Uma equipa multidisciplinar da Universidade de Coimbra (UC) e da Unidade Local de Saúde de Coimbra (ULS Coimbra) demonstrou, pela primeira vez, o impacto direto de uma terapia génica inovadora ao nível do cérebro de doentes com uma distrofia hereditária da retina associada ao gene RPE65, responsável por perda visual grave bilateral.
O estudo, publicado na revista Communications Medicine, do grupo Nature, analisou a resposta cerebral a estímulos visuais em pessoas tratadas com voretigene neparvovec, uma terapia administrada sob a retina após cirurgia intraocular (vitrectomia). Embora os benefícios visuais da terapia já fossem conhecidos, os investigadores foram mais longe, documentando mudanças no córtex cerebral visual dos pacientes após o tratamento.
Os participantes foram avaliados antes e um ano depois da intervenção, com recurso a exames imagiológicos e testes funcionais, incluindo ressonância magnética funcional. Os resultados revelaram melhorias significativas na sensibilidade à luz, sobretudo em ambientes de baixa luminosidade. Curiosamente, a resposta não se limitou à retina tratada: as regiões visuais do hemisfério cerebral direito, com predominância funcional na visão, mostraram maior adaptação à intervenção.

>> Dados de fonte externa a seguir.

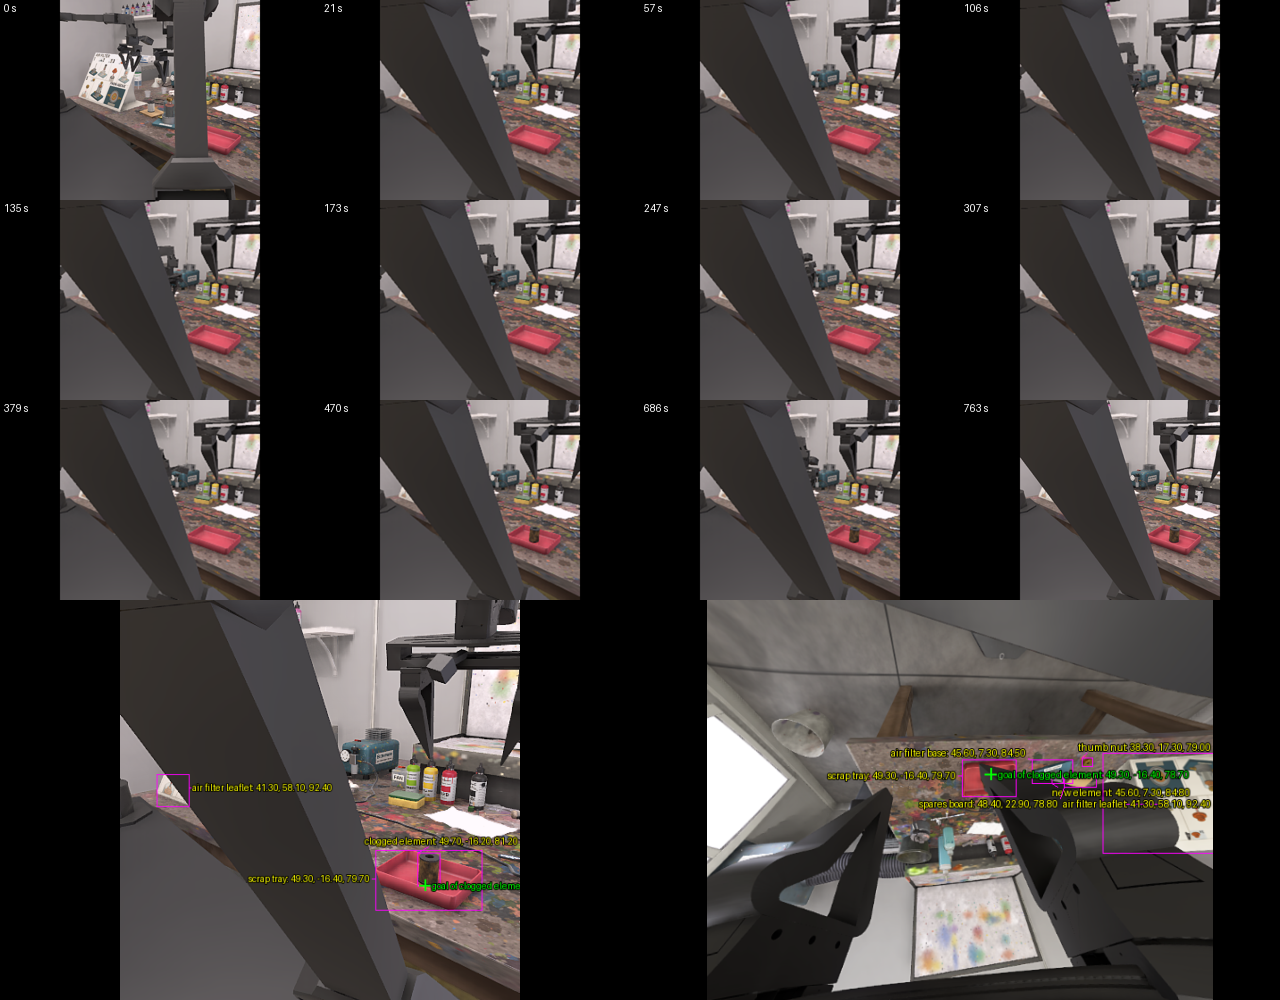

“Estas descobertas mostram que o cérebro é um parceiro ativo na resposta à terapia génica”, explica Miguel Castelo-Branco, docente da Faculdade de Medicina da UC e diretor do CIBIT (Centro de Imagem Biomédica e Investigação Translacional). Segundo o investigador, os dados sugerem também a importância de abordagens de reabilitação visual para maximizar os efeitos do tratamento. “Tal como acontece com os implantes cocleares na audição, é necessário reeducar os circuitos cerebrais para potenciar os ganhos sensoriais”, acrescenta.
O estudo insere-se na colaboração da ULS Coimbra com a ERN-EYE, rede europeia de referência para doenças oculares raras, que integra 24 países da União Europeia e tem como objetivo melhorar o diagnóstico e acompanhamento de mais de 900 patologias raras da visão, principais causas de cegueira em crianças e jovens adultos.
O artigo tem como primeiros autores Mariana Ferreira, doutoranda da UC e investigadora no CIBIT, e João Pedro Marques, coordenador clínico da Consulta de Oftalmogenética da ULS Coimbra. Contou ainda com a participação dos investigadores Miguel Raimundo e Hugo Quental.
O estudo completo está disponível em: www.nature.com/articles/s43856-025-00820-y.